| Wirtschaft

Schwierige Gespräche bewältigen – mit flexibler Dialogführung

Fachartikel aus 'Die Mediation' von Berater und Coach Sebastian Pflügler

Die Umstellung auf agile Unternehmensprozesse ist häufig mit Spannungen verbunden. Da hilft nur eines: Kommunikation! Doch wie bewältigen wir schwierige Gespräche, wenn es immer weniger klassische Strukturen gibt und mehr Selbstverantwortung erwartet wird? Kommunikationsexperte Sebastian Pflügler empfiehlt dafür die WIESE-Methode.

Sebastian Pflügler

 

Keine Frage: Um der Digitalisierung zu begegnen, benötigen wir neue Organisationsformen. Es bedarf allerdings auch entsprechender zwischenmenschlicher Fähigkeiten der Mitarbeiter, damit die neuen Prinzipien nicht vom Segen zum Fluch werden. Denn mit unserer Arbeitswelt wandeln sich auch die Anforderungen an unsere tägliche Kommunikation und Konfliktbewältigung. Das kann gerade in einem beruflichen Umfeld problematisch sein, in dem zunehmend auf Top-down-Hierarchien verzichtet wird. Denn hier fällt die Führungskraft als Steuerungselement weg. Stattdessen wird mehr auf die Selbstverantwortung des Einzelnen gesetzt. Doch an den dafür benötigten Gesprächskompetenzen hapert es häufig.

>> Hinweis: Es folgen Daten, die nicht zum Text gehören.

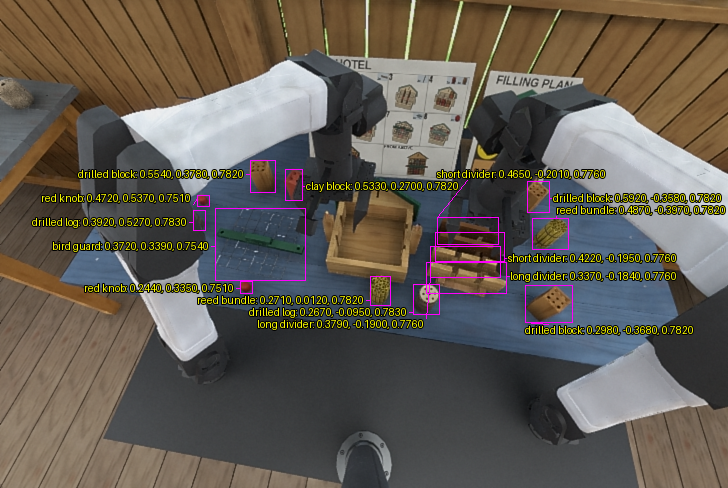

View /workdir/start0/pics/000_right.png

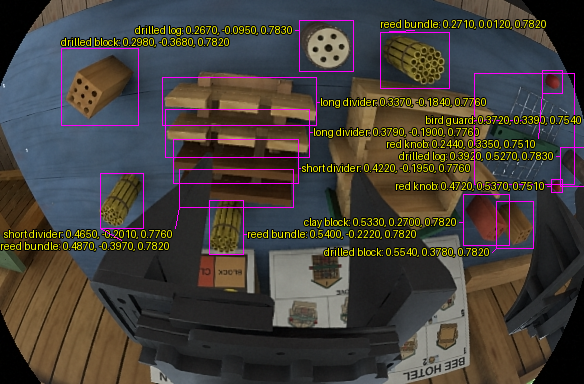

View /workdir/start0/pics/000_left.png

Spannungen durch unterschiedliche Arbeitsweisen

Viele Unternehmen arbeiten zunehmend mit zwei Systemen, Ambidextrie ist das Stichwort. Während zum Beispiel das Controlling versucht, das Unternehmen mit operativer Exzellenz und maximaler Fehlerfreiheit zu führen, tüftelt der agile Campus mit nahezu unbegrenzter Fehlerfreundlichkeit an neuen, kreativen Produkten.

Zwei Welten prallen aufeinander – und nicht selten „knallt“ es dann zwischen den Abteilungen. Wenn es unter der Oberfläche brodelt, ist es nicht hilfreich, verschiedenste Meetingformate durchzuführen, in denen Konflikte angesprochen werden können. Denn aus Mangel an entsprechender Kompetenz trauen sich viele Mitarbeiter nicht, Probleme anzusprechen und falls doch, so tun es in einer Art und Weise, dass daraus kein konstruktives Potenzial entsteht. Für den Erfolg eines Unternehmens ist es jedoch entscheidend, dass auf beiden Seiten Verständnis für die andersartige Arbeitsweise vorhanden ist.

Möglich wird dies durch einen transparenten Dialog zwischen den Abteilungen und durch die Fähigkeit jedes einzelnen Mitarbeiters, Spannungen offen ansprechen zu können. Dabei lässt sich sehr gut mit der WIESE®-Methode arbeiten, die auf dem flexiblen Wechsel zwischen verschiedenen Dialogarten basiert. Denn Kommunikation ist nie dogmatisch. Sie ist vielmehr so wendungsreich, dass es einen anpassungsfähigen Weg statt starrer Strukturen braucht.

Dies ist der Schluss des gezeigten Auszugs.